- Directed by: Madeleine Sackler
- Production company: Great Curve Films
- Release date: April 25, 2018 (Tribeca);
- Running time: 81 minutes
- Country: United States
- Language: English

= It's a Hard Truth Ain't It =

It's A Hard Truth Ain't It is a 2018 American documentary film directed by Madeleine Sackler, Dennis Brown, Franklin Cox, Brandon Crider, Clifford Elswick, Joseph Henderson, Herb Robertson, Rushawn Tanksley, Marshaun Bugg, Al'jonon Coleman, James Collins, Quentis Hardiman, Charles Lawrence, and Mark Thacker.
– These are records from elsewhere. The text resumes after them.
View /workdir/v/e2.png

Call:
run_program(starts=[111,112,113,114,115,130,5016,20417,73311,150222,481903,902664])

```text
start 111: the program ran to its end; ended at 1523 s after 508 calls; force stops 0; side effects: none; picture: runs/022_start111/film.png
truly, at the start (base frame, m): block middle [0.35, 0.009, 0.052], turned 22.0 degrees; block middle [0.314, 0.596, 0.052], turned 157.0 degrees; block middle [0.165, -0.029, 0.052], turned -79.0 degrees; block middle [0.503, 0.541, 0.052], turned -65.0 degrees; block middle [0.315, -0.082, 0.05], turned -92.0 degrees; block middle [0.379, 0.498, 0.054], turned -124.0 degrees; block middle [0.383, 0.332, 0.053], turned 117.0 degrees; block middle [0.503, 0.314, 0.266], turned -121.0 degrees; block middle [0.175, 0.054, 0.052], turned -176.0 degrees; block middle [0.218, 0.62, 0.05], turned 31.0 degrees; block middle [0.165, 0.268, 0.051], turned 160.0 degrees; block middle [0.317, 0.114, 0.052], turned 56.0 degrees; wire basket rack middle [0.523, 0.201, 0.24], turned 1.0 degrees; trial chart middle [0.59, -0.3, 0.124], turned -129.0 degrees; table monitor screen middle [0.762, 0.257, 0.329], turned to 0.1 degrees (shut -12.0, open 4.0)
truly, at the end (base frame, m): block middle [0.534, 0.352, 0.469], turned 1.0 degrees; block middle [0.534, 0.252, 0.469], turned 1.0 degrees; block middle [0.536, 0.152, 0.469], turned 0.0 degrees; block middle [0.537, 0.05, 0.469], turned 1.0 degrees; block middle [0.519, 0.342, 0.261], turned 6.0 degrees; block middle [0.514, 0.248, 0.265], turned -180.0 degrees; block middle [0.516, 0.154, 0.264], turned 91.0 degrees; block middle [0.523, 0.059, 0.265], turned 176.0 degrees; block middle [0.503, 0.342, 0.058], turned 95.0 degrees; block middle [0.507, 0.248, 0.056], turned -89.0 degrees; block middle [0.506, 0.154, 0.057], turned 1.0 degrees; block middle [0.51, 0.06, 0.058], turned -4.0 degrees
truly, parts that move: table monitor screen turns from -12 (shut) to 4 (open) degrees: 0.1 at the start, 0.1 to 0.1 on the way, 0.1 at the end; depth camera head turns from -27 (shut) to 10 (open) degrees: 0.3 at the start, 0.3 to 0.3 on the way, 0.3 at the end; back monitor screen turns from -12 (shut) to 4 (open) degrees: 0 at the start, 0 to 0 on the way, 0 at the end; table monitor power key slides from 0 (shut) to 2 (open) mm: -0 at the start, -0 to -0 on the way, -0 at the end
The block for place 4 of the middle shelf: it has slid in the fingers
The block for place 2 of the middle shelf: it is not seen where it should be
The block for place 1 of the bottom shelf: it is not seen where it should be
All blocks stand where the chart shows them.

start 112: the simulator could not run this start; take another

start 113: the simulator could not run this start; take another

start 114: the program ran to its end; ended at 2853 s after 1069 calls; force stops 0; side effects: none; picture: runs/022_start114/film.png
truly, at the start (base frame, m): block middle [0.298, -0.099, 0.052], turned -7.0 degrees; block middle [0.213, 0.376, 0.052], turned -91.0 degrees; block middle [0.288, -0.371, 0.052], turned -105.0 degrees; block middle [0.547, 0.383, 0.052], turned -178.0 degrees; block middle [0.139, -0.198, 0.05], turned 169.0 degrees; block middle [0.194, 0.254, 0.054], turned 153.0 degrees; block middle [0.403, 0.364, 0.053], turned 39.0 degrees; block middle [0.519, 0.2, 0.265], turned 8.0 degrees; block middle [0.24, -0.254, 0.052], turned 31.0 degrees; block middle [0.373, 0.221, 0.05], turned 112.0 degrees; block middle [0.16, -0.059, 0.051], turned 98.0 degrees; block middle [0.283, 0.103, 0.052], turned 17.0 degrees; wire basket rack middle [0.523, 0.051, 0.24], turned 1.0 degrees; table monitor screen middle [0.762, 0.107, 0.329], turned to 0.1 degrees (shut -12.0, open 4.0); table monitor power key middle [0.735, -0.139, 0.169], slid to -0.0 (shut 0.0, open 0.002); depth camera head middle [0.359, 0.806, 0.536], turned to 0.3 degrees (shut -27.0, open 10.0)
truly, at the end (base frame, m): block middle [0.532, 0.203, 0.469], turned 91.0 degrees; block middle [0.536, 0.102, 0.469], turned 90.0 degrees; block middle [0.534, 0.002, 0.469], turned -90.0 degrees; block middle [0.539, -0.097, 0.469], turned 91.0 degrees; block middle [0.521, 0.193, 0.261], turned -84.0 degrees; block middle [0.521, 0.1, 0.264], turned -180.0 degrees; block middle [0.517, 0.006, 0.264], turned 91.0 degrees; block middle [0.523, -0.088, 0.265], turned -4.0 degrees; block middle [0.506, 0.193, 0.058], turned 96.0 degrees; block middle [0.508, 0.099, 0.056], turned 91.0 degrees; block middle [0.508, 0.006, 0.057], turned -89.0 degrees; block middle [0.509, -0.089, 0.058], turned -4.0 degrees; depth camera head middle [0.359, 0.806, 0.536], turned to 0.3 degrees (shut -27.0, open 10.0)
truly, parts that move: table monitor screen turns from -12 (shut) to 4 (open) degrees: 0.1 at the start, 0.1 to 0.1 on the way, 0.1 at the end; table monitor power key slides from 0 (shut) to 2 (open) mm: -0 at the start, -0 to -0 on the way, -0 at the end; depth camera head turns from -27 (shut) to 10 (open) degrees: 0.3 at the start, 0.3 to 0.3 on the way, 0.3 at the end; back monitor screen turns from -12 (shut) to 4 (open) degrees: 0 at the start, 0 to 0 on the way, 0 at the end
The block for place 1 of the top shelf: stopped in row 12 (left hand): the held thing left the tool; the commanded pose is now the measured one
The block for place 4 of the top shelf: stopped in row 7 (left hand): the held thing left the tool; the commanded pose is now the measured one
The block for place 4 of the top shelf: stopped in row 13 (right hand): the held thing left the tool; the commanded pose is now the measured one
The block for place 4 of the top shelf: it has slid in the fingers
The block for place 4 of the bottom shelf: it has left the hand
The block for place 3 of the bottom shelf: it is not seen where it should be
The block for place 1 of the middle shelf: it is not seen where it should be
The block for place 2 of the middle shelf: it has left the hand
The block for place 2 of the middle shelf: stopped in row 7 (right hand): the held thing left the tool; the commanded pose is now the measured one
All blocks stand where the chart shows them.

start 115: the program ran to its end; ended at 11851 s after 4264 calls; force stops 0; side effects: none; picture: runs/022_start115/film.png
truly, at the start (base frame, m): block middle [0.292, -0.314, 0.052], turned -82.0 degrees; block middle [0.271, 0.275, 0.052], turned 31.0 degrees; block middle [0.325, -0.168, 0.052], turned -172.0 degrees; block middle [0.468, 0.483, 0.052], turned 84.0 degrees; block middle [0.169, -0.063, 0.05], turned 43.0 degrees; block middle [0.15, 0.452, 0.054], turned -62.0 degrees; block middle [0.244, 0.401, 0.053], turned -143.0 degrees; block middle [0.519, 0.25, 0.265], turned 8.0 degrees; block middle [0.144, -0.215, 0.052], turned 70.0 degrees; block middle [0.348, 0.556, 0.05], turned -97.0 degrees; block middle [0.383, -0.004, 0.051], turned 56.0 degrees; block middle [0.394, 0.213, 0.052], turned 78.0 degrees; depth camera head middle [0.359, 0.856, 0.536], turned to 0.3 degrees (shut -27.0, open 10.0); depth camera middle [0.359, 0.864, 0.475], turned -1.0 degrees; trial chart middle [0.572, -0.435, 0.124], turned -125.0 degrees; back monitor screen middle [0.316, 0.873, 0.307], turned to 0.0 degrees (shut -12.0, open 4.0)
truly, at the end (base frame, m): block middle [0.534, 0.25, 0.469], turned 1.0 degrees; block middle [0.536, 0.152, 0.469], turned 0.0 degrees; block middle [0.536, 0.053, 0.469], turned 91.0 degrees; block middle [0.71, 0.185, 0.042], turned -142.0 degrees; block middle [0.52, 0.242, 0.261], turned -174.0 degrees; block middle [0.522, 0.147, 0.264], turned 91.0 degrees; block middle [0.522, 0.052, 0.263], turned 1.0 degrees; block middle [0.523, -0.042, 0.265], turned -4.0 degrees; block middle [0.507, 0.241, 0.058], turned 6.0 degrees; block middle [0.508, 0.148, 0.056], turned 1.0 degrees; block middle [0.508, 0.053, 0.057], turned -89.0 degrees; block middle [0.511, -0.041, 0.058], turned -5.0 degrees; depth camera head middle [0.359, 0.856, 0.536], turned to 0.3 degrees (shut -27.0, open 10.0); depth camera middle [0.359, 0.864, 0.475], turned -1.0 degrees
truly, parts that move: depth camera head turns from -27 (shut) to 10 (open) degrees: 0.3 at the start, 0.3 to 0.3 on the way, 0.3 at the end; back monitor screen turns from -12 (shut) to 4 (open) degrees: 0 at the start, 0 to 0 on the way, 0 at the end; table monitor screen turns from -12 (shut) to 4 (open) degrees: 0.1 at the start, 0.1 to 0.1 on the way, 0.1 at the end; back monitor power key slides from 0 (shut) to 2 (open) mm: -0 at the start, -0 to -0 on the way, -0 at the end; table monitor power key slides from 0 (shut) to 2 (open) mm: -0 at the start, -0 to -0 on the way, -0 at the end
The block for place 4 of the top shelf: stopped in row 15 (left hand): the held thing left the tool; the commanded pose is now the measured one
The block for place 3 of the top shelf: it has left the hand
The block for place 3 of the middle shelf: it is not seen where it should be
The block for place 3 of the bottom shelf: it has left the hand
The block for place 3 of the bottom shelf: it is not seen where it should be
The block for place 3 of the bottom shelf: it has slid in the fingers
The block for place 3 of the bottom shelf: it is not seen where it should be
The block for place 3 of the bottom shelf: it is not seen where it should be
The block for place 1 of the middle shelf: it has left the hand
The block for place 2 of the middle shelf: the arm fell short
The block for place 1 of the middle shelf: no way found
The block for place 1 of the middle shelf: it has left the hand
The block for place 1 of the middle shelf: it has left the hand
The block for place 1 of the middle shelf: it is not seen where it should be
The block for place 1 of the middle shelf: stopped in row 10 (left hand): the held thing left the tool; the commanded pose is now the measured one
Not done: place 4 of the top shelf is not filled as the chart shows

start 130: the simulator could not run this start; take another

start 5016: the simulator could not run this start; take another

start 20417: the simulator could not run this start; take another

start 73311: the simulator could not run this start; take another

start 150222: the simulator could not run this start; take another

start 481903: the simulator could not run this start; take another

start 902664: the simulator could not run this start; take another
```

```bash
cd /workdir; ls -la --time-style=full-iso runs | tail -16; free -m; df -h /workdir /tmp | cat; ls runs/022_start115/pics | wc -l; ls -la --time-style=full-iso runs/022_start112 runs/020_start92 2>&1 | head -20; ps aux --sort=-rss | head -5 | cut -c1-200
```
It is the first widely released film co-directed by people who are incarcerated. In the film, 13 men incarcerated in the Pendleton Correctional Facility in Indiana study filmmaking with Sackler to tell their own stories. Sackler's fiction film, O.G., was in part inspired by the work done for this documentary; many of the co-directors in It's A Hard Truth Ain't It also appear in O.G.

It's A Hard Truth Ain't It was nominated for an Emmy Award in the Outstanding Arts and Culture Documentary category.

Animated portrayals of the men's memories were created by Yoni Goodman.

The film and O.G. were both acquired by HBO after premiering at the Tribeca Film Festival.